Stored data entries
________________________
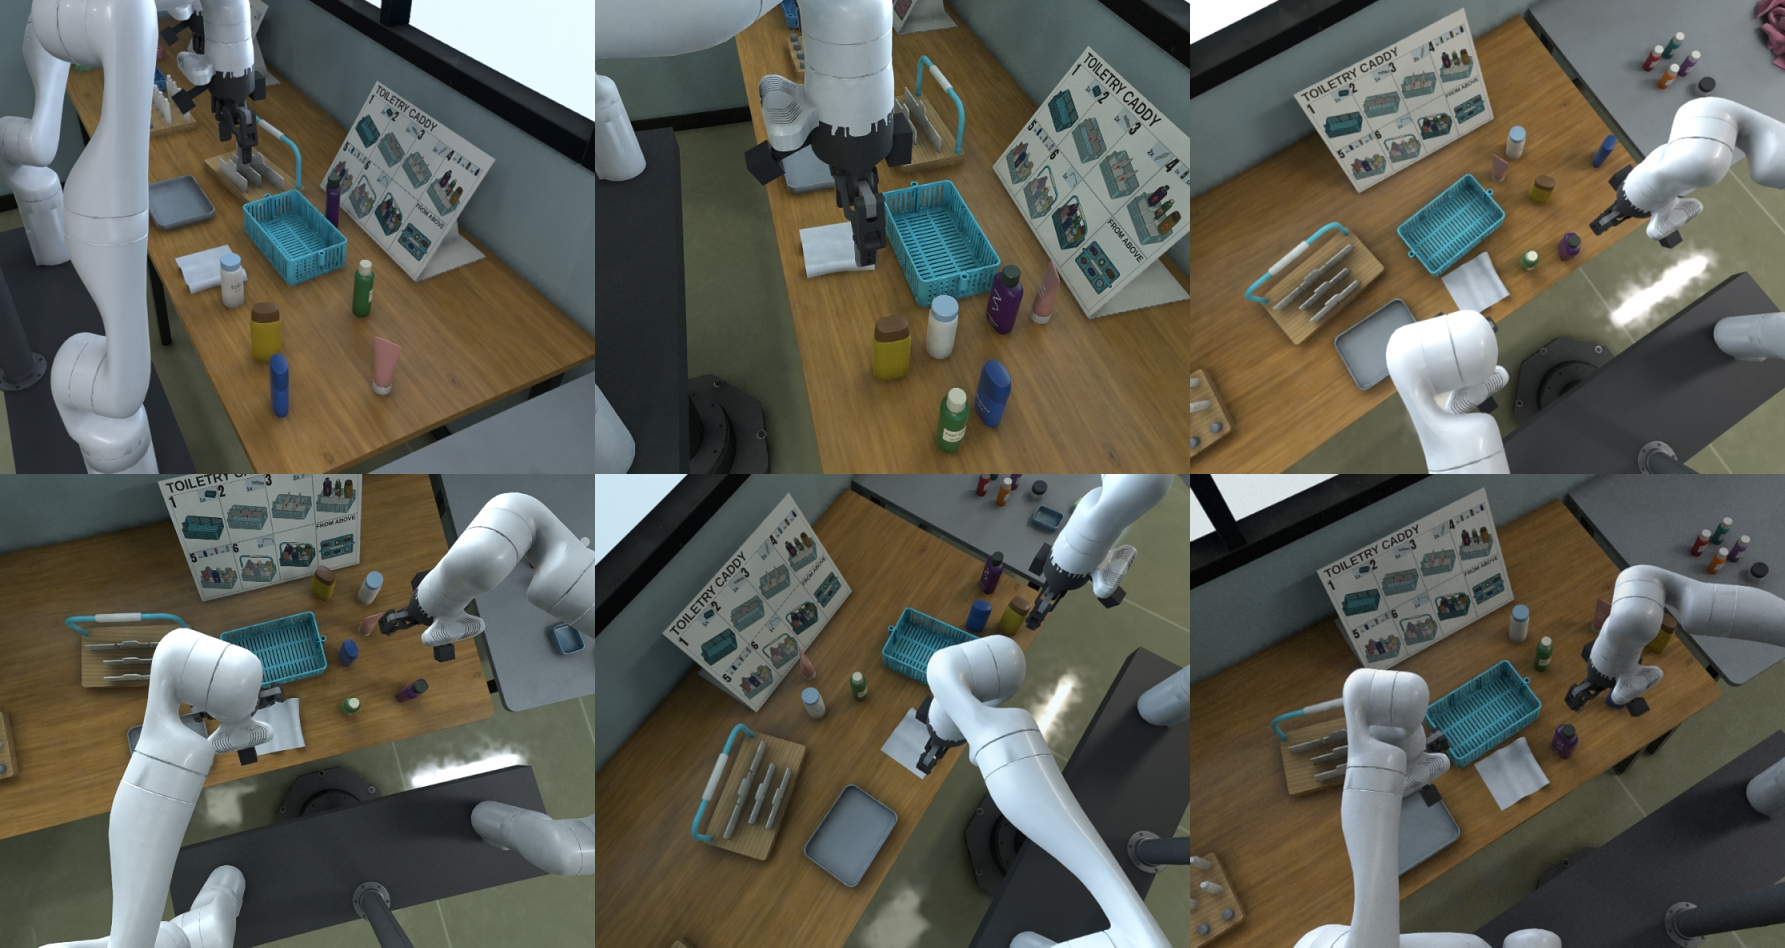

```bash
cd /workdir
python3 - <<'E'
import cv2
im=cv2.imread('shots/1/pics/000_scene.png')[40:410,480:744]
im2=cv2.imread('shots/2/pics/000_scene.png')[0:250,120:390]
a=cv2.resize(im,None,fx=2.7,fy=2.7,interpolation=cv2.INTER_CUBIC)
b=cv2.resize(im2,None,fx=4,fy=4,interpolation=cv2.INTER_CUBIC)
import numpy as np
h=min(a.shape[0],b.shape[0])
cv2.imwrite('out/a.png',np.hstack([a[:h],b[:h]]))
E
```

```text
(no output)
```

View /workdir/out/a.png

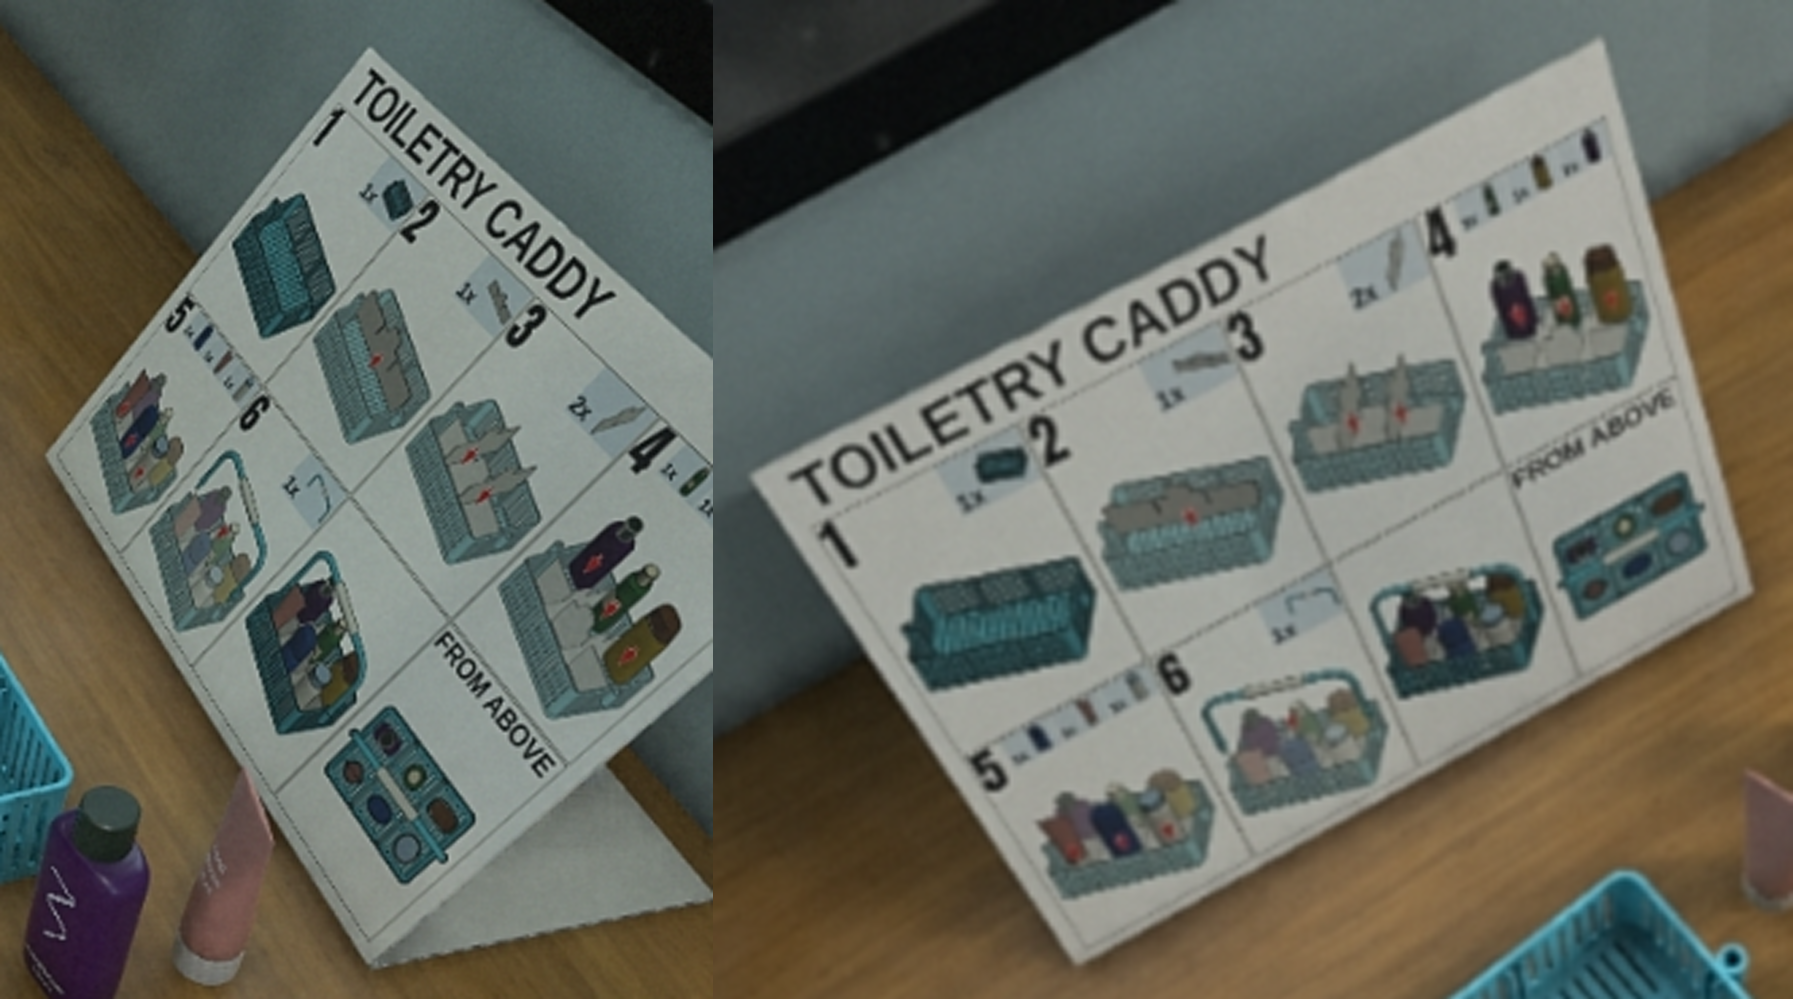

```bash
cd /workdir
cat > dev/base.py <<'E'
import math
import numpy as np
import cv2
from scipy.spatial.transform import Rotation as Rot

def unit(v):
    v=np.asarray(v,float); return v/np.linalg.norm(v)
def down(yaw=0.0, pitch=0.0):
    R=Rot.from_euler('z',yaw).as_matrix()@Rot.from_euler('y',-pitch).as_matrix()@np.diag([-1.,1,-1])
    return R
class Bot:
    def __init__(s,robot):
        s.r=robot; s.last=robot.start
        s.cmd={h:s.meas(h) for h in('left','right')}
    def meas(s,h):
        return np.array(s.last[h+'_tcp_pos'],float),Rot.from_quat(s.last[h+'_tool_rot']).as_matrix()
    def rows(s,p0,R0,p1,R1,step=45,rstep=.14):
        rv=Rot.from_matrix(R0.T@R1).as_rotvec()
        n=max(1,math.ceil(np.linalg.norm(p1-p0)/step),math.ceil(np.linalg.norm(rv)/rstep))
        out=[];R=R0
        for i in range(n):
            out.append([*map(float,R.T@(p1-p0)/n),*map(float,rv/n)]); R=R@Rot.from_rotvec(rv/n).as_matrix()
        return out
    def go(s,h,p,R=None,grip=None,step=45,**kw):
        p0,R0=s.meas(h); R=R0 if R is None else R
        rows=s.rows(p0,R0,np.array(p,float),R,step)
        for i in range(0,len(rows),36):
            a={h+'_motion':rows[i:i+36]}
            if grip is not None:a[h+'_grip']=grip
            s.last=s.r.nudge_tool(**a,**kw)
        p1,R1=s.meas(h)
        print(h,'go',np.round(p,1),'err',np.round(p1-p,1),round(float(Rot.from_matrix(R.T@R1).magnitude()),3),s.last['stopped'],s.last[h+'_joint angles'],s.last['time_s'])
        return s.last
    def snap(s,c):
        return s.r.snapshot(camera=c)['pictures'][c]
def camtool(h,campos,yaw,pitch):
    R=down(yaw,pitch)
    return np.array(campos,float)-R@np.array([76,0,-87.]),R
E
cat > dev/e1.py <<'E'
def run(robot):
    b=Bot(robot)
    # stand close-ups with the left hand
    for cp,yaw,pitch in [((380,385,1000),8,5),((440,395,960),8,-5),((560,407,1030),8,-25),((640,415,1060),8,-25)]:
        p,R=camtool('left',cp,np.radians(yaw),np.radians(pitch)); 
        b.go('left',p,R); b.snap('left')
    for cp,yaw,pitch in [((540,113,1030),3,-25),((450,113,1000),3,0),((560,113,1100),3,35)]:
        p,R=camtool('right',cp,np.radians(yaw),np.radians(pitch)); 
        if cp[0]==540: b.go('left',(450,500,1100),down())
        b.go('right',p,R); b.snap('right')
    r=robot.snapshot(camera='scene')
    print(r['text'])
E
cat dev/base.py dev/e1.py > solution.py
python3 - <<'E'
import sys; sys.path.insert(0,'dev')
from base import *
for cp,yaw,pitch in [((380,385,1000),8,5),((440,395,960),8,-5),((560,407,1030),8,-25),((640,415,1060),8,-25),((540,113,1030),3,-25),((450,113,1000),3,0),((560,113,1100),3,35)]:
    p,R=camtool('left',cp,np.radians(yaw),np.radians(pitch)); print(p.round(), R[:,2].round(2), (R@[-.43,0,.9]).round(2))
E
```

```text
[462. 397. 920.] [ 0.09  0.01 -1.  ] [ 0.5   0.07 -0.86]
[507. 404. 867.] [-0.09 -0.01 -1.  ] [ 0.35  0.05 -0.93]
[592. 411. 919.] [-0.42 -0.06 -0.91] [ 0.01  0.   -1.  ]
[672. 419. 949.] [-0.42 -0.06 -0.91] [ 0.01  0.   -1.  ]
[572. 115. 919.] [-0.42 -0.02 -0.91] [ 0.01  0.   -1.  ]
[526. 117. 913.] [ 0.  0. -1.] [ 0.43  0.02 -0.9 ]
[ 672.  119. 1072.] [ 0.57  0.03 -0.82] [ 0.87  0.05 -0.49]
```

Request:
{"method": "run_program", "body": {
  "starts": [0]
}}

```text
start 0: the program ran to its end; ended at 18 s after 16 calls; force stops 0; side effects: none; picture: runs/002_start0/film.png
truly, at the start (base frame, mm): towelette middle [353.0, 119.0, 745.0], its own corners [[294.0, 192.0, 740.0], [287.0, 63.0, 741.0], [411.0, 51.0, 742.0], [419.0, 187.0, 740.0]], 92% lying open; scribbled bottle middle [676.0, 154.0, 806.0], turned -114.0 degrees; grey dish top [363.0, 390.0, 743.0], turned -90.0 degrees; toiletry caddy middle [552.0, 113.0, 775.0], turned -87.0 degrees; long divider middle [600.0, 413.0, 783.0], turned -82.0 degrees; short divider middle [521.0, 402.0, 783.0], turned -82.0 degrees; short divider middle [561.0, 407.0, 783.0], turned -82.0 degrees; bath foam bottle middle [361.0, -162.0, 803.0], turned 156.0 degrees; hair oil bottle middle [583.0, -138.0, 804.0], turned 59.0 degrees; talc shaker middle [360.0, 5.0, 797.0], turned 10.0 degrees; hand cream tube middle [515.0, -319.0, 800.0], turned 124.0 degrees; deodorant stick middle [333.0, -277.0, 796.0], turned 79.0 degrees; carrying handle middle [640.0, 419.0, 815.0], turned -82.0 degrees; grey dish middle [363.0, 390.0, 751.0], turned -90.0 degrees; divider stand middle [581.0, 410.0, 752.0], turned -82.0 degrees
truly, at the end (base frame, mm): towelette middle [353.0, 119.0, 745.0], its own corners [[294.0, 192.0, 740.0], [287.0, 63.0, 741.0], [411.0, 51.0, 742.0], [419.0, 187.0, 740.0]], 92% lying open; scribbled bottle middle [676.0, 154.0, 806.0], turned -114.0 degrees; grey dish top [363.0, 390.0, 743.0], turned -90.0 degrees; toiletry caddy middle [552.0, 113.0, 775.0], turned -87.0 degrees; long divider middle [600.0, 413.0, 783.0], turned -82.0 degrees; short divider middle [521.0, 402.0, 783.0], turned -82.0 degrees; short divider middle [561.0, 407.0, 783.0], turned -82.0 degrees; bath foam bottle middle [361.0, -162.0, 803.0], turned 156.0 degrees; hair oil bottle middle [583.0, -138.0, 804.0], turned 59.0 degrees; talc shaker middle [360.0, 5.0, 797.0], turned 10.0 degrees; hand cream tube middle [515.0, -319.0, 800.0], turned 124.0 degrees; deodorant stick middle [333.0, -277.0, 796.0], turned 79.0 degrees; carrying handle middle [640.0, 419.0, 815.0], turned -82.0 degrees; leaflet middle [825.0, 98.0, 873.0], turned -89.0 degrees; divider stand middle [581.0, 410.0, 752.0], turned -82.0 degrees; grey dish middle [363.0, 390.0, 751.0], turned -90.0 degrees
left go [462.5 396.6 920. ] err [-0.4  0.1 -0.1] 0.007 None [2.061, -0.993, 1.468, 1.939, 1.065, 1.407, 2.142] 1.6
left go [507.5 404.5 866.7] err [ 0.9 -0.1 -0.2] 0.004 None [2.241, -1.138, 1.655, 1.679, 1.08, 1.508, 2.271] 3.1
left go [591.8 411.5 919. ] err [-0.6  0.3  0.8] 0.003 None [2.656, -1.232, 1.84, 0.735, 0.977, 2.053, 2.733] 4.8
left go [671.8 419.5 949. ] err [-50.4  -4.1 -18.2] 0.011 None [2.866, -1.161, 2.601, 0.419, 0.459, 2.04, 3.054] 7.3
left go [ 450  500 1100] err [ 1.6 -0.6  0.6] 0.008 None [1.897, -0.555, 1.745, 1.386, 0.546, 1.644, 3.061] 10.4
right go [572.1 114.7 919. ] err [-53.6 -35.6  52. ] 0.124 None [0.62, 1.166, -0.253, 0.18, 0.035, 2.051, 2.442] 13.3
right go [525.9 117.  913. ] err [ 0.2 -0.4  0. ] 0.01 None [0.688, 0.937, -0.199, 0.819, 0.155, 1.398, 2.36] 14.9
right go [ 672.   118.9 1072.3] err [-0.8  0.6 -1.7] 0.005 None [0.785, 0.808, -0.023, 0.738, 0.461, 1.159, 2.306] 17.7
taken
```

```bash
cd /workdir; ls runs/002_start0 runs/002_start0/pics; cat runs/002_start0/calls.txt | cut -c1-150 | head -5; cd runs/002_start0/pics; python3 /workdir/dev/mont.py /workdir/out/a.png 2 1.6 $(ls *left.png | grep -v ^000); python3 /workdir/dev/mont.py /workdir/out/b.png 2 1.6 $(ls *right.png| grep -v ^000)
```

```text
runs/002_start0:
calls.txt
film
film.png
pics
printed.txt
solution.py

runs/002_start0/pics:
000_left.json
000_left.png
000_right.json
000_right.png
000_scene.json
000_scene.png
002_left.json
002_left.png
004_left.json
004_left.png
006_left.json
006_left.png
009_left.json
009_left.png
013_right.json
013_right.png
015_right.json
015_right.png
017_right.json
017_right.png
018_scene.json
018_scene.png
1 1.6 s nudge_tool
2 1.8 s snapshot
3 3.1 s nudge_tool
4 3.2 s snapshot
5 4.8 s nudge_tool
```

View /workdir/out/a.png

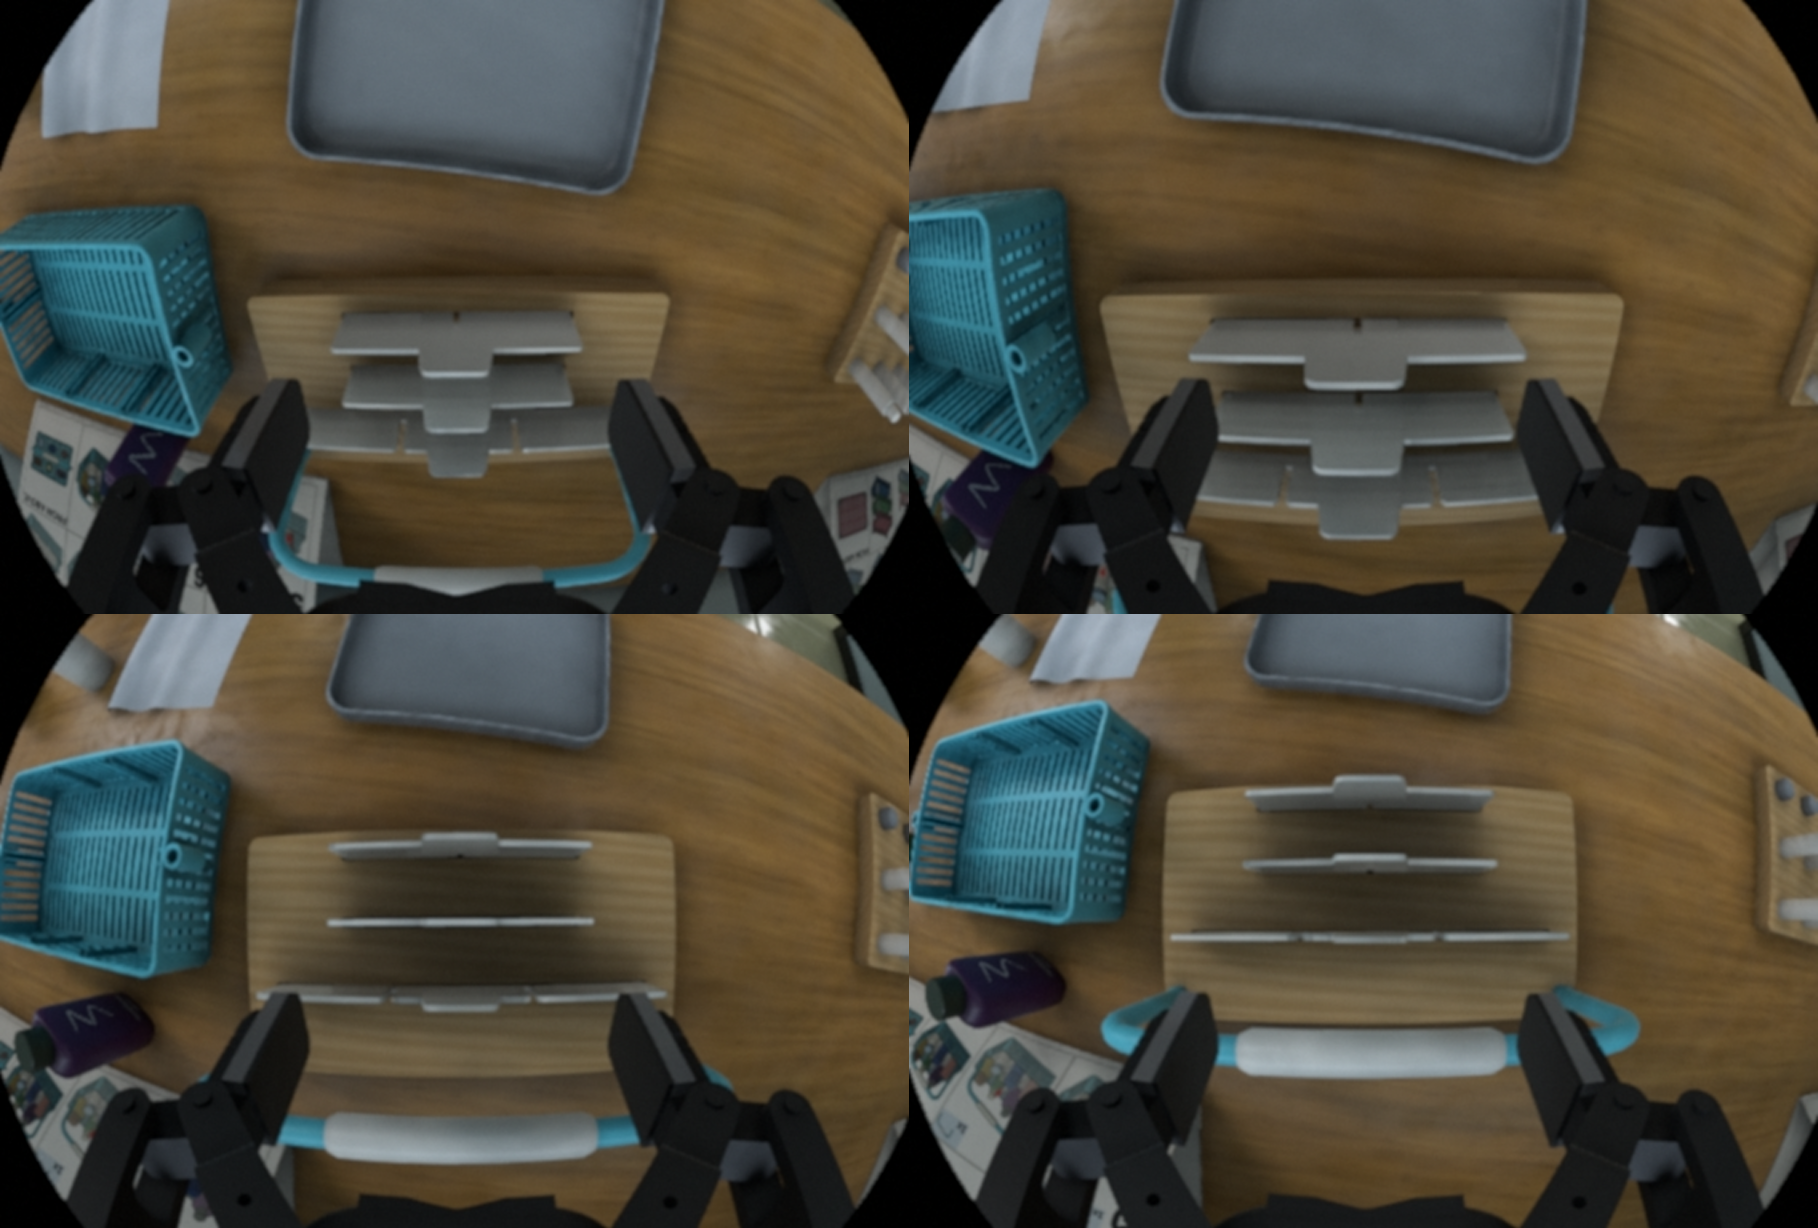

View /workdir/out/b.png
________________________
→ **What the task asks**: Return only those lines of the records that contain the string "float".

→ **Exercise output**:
    v=np.asarray(v,float); return v/np.linalg.norm(v)
        return np.array(s.last[h+'_tcp_pos'],float),Rot.from_quat(s.last[h+'_tool_rot']).as_matrix()
            out.append([*map(float,R.T@(p1-p0)/n),*map(float,rv/n)]); R=R@Rot.from_rotvec(rv/n).as_matrix()
        rows=s.rows(p0,R0,np.array(p,float),R,step)
        print(h,'go',np.round(p,1),'err',np.round(p1-p,1),round(float(Rot.from_matrix(R.T@R1).magnitude()),3),s.last['stopped'],s.last[h+'_joint angles'],s.last['time_s'])
    return np.array(campos,float)-R@np.array([76,0,-87.]),R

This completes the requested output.